There's god damn traffic on the 520 every day now because of the construction on the *side* of the road. Not on the road, mind you, they don't actually block traffic at all, but there's lots of cranes and shite around preparing for the new bridge building, and all the fucking morons freak out and slam on their brakes. It used to be that traffic cleared up by around 10 AM and I could shoot in to the office, but now it lingers until 11 or so. And worst of all when I do get stuck in this traffic I'm just filled with rage because it's so fucking stupid and pointless, there is no god damn reason for these traffic jams they aren't actually blocking the roads you morons!
(every time the god damn toll signs change on the 520 that also leads to a wave of unnecessary stopping ; god fucking dammit, when you are driving on the freeway you don't fucking slam on your brakes to read a sign. If you want to find out about the impending toll get on the fucking internet and look it up AFTER you get off the freeway)
The major bridges here now have adaptive speed limits. That is, the speed limit is on a digital screen and it changes based on traffic conditions. So if traffic is bad it goes down to 45 or whatever. This is so fucking retarded. First of all, if traffic is bad, you have to go slow anyway. I understand the point is to get you to slow down before you get to the traffic to try to smooth things out, but there's no fucking way that's going to work, you're on a freeway where people are used to going 60, they're not going to slow down to 45 just because there's traffic miles ahead. In reality what it does is make you constantly watch for the speed limit signs to see what the limit is today, rather than watching the road. And it opens up the door for the ticketting cops to really fuck you when you're driving along on the freeway at a perfectly reasonable speed and little did you know the limit actually was 45 not the 55 or 60 that it normally is. Hey, let's just randomly change the laws each day of the week.
I often complain about how getting a ticket in the US wrecks your car insurance rates. The $400 ticket is pretty irrelevant compared to the $5000 in increased insurance cost over the next few years. But if you have a reasonable amount of cash there is actually a solution to this - either self insure completely (possible but kind of a pain in the butt because you have to file various forms and set up the right kind of savings account), or just get the absolute minimum of insurance from the cheapest/shadiest provider and just plan on using cash if you ever have a problem.
I have noticed that people who build chicken coops often put them at the very edge of their own property, eg. as close to their neighbors as possible and as far as possible from their own home. This is of course being a huge fucking dick. If you want to have questionable barn-yard animals in a dense urban area, you should accept all the negatives (smell, noise) for yourself, not inflict them on others.
(of course I feel the same way about dogs; for example if a dog won't stop yapping at all hours, the only appropriate place to keep it is inside an isolation tank with its owner; chickens really aren't any noisier or stinkier than dogs (as long as you don't have roosters or particularly noisy varieties of chickens)). (and of course dog owners are just as bad about the placement of their dog run ; they always put it as far as possible from their own bedroom).
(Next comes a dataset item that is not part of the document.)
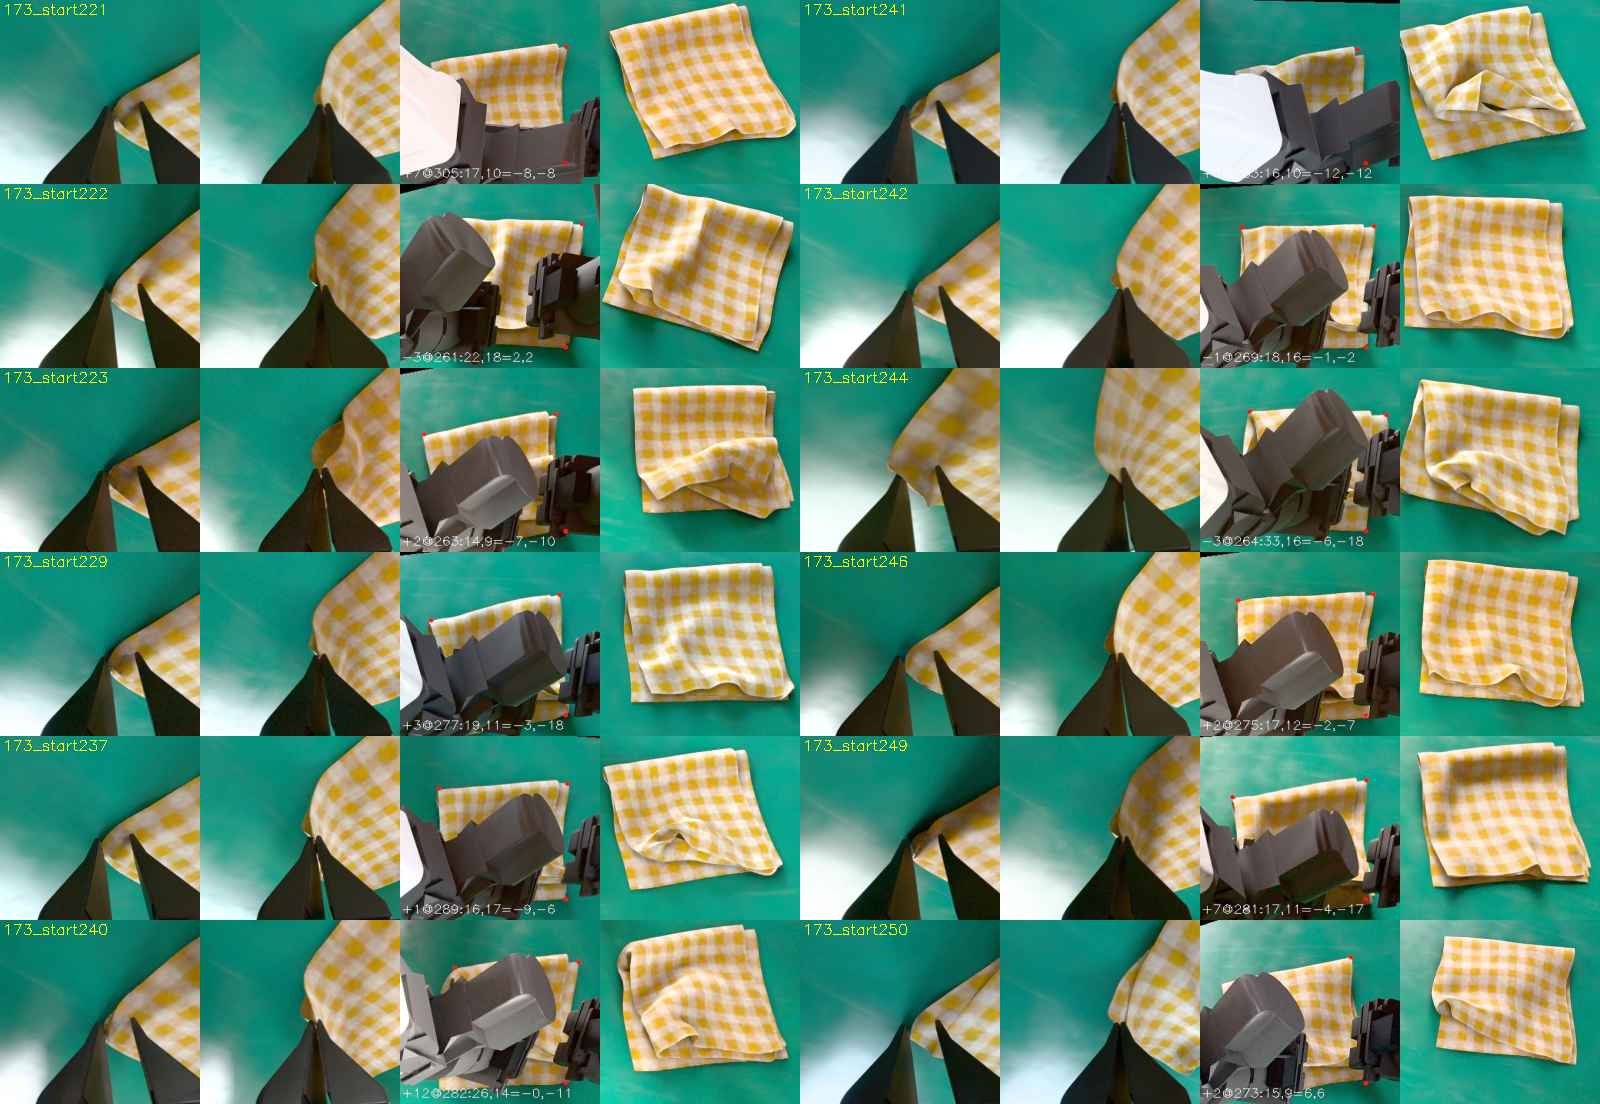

I tend to be way overly considerate about how my actions affect others; I've always had the philosophy that anything you do that's voluntary (eg. for your pleasure, not for your survival) should have no ill effects whatsoever on others. But this is really just a form of self-sabotage, because nobody else treats me this way, and nobody really notices that I'm doing it; for example the neighbors don't appreciate the fact that I would like to crank up the music loud but I don't because that would be an annoyance to them. Similarly, if you make a mistake, I've always believed that you should suffer the consequences for yourself. You don't try to minimize the affect on yourself or pass it off to others; when you do a shit, you eat it.
This ( Backyard Chicken Economics Are They Actually Cost-Effective the GoodEater Collaborative ) kind of self-serving economic rationalization is super retarded, and sadly quite common. There's a formula for this particular form of insanity that they seem to follow quite closely. They'll be oddly over-specific about certain things and count costs down to the penny, and then just wave their hands and completely not count things. It's exactly like the wonderfully un-self-aware "minimalist" movement that's going on now, where they exactly count their posessions, and then wave their hands over "cooking gear" as one item, or "I also borrow things from my wife" ; wait, what? you're not counting your wife's stuff? The backyard chicken rationalizer just randomly doesn't count things that he "got from a neighbor" ; wait what? You can't do that. In any case, the whole analysis is retarded because he doesn't count opportunity cost for your time or the land (the land in particular is quite significant). In reality raising chickens in your yard is a *massive* money loser and the only reason to do it is if you like it. The whole article should have been "chickens cost a lot, just like any pet, so you should have them if you like them. the end" instead of this inane long-winded pointless rationalization with charts and graphs.
(Also : "Joshua Levin is a Senior Program Officer at the World Wildlife Fund, specializing in finance and agricultural commodities" ; hmm but he doesn't realize that using organic feed or not changes the value of the eggs? or that small-scale agriculture in any area with outrageously high land and labor costs is just doomed; or that going super-upscale is the only remote chance that it has to be close to break even; holy crap the WWF is in bad shape).